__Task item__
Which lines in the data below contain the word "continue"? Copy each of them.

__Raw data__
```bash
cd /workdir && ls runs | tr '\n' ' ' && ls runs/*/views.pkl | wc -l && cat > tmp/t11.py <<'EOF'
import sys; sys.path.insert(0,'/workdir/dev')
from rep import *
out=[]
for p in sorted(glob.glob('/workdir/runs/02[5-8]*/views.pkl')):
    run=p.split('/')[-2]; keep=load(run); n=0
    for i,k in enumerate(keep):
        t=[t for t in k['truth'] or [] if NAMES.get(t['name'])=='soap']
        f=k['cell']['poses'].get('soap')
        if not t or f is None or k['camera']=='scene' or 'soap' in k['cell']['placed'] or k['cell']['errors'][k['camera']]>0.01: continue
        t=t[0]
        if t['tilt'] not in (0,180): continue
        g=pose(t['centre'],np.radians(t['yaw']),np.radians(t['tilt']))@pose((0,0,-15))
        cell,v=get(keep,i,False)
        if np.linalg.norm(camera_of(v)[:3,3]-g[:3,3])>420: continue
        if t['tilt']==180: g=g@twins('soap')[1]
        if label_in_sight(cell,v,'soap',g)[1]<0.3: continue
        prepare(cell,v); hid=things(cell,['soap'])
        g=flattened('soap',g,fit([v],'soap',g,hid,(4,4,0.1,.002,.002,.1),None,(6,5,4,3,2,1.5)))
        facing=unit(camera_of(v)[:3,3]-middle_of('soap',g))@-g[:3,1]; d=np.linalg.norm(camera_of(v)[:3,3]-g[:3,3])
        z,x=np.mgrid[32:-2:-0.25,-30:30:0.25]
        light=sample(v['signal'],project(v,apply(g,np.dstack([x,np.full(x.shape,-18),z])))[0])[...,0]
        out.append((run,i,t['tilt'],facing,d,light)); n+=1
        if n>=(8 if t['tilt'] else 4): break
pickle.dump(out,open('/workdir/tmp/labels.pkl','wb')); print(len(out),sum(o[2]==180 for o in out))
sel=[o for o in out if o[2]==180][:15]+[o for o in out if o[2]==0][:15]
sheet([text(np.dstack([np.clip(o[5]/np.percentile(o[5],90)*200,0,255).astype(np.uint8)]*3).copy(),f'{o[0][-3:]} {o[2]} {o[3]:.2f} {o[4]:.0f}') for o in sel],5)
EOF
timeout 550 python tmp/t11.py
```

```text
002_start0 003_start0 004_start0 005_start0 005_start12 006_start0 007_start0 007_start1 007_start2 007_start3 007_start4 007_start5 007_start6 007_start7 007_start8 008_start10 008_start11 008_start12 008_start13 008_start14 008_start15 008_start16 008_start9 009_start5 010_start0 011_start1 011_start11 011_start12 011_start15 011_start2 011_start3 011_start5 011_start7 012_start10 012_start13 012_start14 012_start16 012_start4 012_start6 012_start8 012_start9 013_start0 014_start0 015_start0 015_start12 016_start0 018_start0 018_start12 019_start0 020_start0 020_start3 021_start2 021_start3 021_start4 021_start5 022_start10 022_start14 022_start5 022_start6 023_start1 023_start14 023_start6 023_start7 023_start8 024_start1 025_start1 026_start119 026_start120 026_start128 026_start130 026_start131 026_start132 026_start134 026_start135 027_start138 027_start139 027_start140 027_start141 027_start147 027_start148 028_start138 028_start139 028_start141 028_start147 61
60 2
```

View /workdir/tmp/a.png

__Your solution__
        if not t or f is None or k['camera']=='scene' or 'soap' in k['cell']['placed'] or k['cell']['errors'][k['camera']]>0.01: continue
        if t['tilt'] not in (0,180): continue
        if np.linalg.norm(camera_of(v)[:3,3]-g[:3,3])>420: continue
        if label_in_sight(cell,v,'soap',g)[1]<0.3: continue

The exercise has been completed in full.